You should start with a tutorial on Struts, that will make it easy to understand :D. You can find plenty on the web, especially for Struts 1. Here is a starting point for example.
But just for the sake of it, here is a high view presentation.
First you add the Struts ActionServlet
into your web.xml
file and you configure it to accept requests that match a certain mapping. For Struts this is *.do
(you can have whatever you want for this, *.do
is just a convention in the Struts community).
Now, whatever arrives on the server with such a *.do
URL pattern is sent to the ActionServlet
.
Now, the content of struts-config.xml
file comes into play. The ActionServlet
is a front controller which just dispatches to other more appropriate resources for specific processing. Those specific resources are the Action
classes.
You can have for example a LoginAction
that must process requests that arrive on the login.do
path. In the struts-config.xml
you specify this: everything that comes on the login
path must be sent to LoginAction
class.
And you can have as many declarations as you want, for path x
call XAction
, for y
call YAction
etc etc.
Normally your client submits data to the server, data that he inputs into a HTML form.
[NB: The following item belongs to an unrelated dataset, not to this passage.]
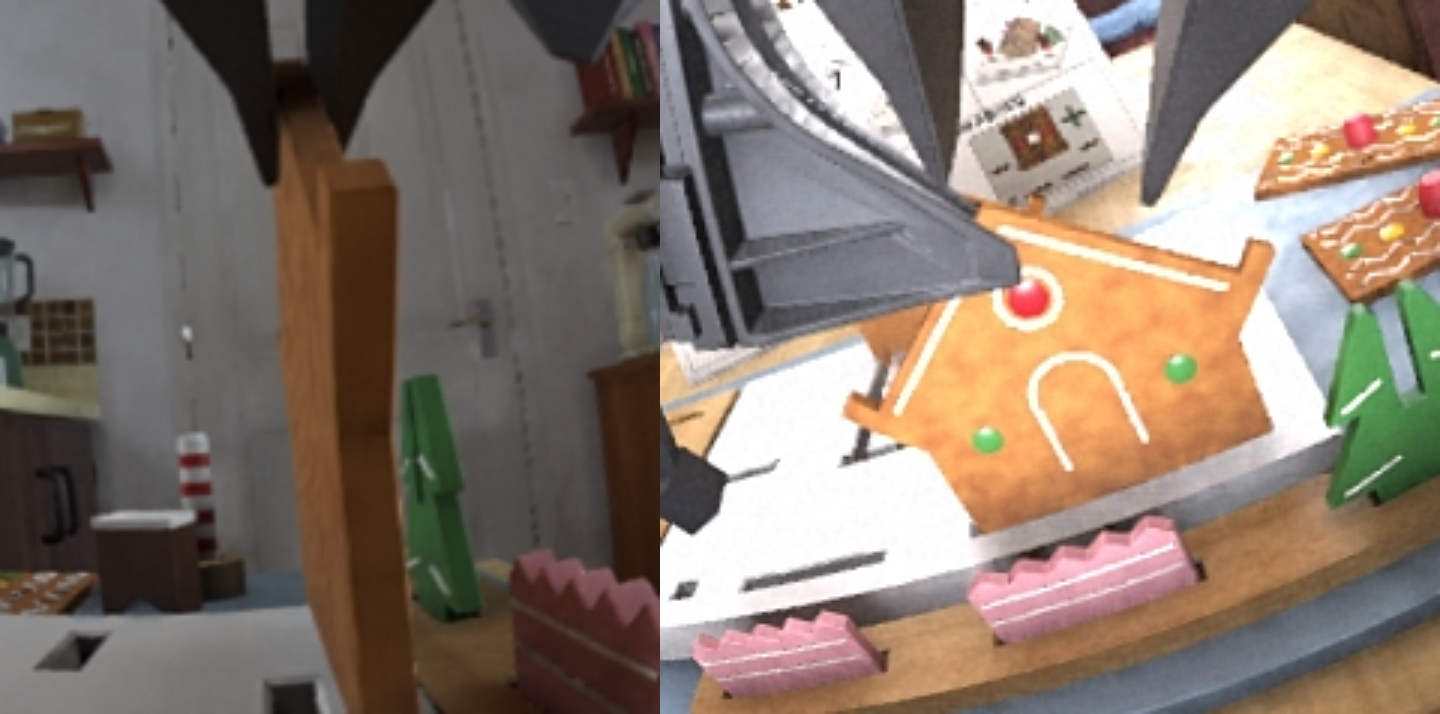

This data you need to process in your Action
class. Now enter ActionForm
.
The ActionForm
is a bean that the Struts framework fills with the data from the HTML form. Instead of doing request.getParameter("foo")
you can work with objects like formBean.getFoo()
for example.
Once you do your processing in the Action
class using the ActionForm
, you then must present the results in some view (by the way, Struts is a MVC framework so you must know a stuff or two about this also).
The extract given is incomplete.